Dr. Azad: Pungent herbs can induce sweating because their active constituents stimulate nociceptive neurons that express TRPV1 or TRPA1 channels, which leads to sympathetic activation and a thermoregulatory sweating response. Oral capsaicin produces consistent increases in sweat rate. The magnitude of this effect is measurable but limited, and it does not substitute for set point modification. Evidence for a similar effect from bitter herbs is lacking.

Rohan: So even treatment ideas need to be examined?

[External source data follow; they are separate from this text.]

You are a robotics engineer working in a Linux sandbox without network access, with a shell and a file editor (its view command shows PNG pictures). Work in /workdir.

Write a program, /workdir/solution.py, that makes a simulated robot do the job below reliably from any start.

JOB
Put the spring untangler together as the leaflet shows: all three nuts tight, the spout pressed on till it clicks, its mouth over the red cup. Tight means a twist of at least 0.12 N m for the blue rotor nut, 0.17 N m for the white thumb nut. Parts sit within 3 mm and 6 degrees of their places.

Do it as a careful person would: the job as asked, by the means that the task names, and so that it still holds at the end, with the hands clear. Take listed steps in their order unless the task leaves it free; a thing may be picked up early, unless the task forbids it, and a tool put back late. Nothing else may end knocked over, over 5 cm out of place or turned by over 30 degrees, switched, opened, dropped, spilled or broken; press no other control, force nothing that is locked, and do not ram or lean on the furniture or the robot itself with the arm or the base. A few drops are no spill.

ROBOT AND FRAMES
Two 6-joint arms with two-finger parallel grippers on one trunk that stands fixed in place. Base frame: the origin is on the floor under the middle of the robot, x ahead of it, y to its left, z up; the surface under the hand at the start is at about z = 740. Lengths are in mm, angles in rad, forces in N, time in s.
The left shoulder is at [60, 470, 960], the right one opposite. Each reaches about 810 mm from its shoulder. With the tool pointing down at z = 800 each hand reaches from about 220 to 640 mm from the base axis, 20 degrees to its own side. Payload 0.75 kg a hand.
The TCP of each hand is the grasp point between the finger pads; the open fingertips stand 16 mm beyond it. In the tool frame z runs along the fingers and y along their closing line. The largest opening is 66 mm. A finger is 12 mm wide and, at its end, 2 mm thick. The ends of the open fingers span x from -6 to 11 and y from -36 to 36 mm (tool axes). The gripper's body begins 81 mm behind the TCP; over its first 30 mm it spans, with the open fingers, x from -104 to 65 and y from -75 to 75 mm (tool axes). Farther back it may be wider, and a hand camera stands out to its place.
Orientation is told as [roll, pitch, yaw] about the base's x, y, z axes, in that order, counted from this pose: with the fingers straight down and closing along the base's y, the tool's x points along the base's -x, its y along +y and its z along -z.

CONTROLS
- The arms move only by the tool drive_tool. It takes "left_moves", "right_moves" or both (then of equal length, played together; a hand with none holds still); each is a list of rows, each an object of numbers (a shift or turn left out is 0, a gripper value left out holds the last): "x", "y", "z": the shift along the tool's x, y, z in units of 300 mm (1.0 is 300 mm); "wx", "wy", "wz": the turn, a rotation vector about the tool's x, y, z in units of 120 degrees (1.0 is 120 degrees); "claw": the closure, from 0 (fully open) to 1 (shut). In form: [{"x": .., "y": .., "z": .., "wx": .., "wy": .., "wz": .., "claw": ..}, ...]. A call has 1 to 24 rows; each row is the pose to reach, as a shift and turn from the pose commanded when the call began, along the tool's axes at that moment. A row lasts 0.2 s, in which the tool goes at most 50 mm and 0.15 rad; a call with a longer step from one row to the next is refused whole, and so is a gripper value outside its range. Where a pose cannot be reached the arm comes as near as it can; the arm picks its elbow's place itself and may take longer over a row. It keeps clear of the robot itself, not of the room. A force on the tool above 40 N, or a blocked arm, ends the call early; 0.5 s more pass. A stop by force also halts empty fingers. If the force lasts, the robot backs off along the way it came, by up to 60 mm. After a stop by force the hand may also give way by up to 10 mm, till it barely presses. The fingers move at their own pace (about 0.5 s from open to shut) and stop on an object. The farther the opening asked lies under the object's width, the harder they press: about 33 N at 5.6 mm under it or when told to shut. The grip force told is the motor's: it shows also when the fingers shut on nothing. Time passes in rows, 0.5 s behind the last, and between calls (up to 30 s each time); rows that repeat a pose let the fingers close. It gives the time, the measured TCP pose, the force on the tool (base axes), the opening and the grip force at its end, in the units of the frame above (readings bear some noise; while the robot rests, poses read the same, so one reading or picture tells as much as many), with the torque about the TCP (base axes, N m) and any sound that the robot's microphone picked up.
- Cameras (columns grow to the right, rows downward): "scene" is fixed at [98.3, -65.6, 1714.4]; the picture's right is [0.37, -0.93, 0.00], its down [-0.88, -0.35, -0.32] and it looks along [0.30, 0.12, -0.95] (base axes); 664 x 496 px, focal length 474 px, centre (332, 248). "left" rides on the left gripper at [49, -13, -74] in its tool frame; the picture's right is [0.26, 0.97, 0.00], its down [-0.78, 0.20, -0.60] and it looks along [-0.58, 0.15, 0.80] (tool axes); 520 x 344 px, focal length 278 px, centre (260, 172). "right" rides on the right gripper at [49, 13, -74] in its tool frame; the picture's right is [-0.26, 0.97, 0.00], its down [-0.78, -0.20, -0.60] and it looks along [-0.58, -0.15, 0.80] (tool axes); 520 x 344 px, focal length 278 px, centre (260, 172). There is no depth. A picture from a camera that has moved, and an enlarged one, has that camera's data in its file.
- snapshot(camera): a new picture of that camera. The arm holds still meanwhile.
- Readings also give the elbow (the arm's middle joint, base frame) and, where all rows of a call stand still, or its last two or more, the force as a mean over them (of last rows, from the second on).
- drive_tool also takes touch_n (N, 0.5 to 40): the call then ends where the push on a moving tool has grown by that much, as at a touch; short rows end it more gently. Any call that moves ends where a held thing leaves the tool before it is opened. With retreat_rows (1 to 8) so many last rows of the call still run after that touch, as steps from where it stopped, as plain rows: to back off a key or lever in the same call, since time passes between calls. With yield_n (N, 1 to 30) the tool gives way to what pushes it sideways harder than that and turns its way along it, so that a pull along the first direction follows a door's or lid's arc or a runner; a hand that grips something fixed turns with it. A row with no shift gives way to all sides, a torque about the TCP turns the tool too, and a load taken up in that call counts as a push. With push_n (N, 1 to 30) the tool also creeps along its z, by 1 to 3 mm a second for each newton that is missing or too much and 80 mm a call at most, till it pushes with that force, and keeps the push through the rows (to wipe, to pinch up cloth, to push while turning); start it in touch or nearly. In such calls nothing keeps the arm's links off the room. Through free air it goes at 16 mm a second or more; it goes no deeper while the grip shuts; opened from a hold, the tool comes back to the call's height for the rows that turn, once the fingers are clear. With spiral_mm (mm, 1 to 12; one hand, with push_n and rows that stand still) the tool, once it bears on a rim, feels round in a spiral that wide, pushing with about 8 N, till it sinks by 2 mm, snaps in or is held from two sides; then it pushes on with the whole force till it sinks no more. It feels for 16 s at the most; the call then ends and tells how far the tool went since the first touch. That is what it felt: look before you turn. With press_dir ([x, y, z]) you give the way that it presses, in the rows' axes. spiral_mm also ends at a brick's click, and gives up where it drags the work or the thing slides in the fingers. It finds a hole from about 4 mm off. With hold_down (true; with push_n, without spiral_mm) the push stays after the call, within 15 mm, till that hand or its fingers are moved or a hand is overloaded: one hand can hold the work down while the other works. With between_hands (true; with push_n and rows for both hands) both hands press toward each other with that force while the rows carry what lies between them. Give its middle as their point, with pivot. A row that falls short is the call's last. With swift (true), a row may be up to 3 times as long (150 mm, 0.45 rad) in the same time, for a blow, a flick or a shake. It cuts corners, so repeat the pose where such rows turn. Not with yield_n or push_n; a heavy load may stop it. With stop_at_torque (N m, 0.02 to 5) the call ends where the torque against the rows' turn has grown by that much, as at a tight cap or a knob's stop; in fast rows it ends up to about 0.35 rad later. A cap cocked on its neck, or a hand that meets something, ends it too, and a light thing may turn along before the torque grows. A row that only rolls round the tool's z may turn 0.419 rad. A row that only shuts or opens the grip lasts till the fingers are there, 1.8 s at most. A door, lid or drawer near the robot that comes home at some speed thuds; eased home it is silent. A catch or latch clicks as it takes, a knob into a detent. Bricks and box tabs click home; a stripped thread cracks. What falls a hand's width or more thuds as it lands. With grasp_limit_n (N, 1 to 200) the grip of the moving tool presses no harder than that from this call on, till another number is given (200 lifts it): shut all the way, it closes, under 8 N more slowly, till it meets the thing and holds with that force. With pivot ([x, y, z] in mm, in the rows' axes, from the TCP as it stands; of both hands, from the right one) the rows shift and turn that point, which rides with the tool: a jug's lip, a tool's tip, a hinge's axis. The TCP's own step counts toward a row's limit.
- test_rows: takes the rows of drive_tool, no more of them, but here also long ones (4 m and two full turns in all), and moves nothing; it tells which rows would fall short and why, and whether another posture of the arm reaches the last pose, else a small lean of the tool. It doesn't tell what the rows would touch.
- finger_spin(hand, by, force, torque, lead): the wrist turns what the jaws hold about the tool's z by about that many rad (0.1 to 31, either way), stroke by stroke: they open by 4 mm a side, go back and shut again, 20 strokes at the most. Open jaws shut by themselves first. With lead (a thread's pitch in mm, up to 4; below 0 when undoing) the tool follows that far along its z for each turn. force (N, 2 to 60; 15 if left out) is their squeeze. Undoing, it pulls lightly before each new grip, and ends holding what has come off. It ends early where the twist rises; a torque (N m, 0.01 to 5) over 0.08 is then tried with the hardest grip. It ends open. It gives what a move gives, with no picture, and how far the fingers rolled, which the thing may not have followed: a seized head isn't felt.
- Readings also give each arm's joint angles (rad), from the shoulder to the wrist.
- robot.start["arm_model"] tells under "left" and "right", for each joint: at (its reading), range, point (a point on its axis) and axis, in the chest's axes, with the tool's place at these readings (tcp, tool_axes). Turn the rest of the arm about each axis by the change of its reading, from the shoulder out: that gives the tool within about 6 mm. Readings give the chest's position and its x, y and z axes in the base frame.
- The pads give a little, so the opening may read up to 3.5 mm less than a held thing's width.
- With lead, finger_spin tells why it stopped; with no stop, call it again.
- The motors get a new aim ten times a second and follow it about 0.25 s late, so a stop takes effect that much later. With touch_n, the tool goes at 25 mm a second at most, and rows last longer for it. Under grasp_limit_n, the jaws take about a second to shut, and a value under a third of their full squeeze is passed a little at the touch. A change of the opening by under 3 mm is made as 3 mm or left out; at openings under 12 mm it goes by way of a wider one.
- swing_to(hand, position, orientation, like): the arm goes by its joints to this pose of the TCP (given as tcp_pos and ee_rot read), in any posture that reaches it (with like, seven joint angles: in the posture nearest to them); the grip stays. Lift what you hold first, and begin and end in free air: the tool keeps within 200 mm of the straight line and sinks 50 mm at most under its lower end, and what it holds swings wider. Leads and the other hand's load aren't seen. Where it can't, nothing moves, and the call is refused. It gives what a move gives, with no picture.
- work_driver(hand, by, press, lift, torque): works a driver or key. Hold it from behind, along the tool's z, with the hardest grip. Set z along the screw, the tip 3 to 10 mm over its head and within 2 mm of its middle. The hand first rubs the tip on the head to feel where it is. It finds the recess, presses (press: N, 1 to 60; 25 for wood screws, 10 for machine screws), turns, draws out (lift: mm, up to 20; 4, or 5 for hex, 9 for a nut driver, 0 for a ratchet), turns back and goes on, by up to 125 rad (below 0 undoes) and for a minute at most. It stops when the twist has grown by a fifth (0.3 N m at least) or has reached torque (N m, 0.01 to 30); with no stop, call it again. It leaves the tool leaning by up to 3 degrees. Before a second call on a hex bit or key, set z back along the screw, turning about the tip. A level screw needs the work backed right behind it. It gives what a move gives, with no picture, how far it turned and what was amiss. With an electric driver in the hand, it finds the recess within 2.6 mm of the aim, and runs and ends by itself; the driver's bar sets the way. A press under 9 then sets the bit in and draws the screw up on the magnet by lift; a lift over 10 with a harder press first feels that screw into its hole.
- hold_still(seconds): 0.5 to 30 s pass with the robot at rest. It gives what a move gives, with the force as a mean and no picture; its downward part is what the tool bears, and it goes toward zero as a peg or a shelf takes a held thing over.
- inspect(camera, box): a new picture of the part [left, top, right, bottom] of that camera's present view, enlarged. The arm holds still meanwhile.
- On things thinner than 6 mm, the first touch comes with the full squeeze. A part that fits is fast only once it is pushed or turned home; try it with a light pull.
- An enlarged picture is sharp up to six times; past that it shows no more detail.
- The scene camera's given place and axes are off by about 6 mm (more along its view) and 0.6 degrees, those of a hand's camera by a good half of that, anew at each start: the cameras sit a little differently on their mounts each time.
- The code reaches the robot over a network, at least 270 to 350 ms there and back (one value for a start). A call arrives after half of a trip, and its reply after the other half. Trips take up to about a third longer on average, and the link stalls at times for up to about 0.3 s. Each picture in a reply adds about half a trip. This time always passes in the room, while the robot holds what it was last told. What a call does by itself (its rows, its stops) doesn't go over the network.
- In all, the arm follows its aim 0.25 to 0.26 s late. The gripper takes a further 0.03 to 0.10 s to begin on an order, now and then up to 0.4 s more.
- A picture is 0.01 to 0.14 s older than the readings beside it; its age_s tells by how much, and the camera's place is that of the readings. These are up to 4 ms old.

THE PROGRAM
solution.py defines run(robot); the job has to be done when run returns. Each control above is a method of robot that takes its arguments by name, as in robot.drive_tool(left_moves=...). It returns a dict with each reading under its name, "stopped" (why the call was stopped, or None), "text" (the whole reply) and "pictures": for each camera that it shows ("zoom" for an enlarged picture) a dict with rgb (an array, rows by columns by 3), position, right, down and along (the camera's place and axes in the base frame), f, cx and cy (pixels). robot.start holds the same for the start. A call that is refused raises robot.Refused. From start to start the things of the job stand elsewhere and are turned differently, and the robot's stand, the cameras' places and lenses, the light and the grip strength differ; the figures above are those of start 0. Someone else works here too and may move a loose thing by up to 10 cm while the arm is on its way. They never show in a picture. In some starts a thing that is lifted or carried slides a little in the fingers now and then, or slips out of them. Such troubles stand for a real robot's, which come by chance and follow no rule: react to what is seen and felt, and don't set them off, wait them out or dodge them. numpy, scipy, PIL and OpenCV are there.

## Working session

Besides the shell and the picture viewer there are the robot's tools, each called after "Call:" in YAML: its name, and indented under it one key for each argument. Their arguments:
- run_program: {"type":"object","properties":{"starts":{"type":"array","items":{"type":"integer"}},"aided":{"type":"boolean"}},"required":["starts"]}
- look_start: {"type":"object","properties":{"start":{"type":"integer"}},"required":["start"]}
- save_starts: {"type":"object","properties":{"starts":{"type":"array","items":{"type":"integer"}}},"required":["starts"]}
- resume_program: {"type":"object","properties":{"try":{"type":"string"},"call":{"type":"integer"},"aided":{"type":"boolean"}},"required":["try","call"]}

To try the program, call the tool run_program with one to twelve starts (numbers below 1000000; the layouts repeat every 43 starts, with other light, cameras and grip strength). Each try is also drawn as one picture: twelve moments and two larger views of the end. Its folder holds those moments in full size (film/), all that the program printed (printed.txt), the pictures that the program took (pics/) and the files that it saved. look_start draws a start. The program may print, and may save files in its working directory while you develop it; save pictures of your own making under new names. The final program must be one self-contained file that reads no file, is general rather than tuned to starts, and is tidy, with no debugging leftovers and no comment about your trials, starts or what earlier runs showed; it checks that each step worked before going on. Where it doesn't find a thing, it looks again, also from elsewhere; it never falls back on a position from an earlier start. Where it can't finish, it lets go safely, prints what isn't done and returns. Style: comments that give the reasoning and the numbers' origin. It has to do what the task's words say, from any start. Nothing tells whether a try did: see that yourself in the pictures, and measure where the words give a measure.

Dr. Azad: Yes. We must ask whether the intended action matches the actual physiological effect. Do svedana herbs increase sweat or mainly cause vasodilation? Do they change thermoregulation or only create a sensation of heat? These questions matter. They help separate observation from interpretation.

Aarav: One thing still stands out to me. Charaka expected that strong agni should produce fever. That was the natural prediction.

Kabir: Yes. If heat rises, he expected the inner fire to rise. But he saw loss of appetite in every case.

Rohan: And that observation did not fit the prediction.

Dr. Azad: That is the key lesson here. He faced a mismatch between theory and observation. He expected increased agni. He found reduced appetite instead. He did not ignore that mismatch. He changed the explanation. He said that agni might be weak, not strong. He was willing to revise his model when evidence did not support it. This suggests that the theory evolved from clinical evidence and changed when observations demanded it.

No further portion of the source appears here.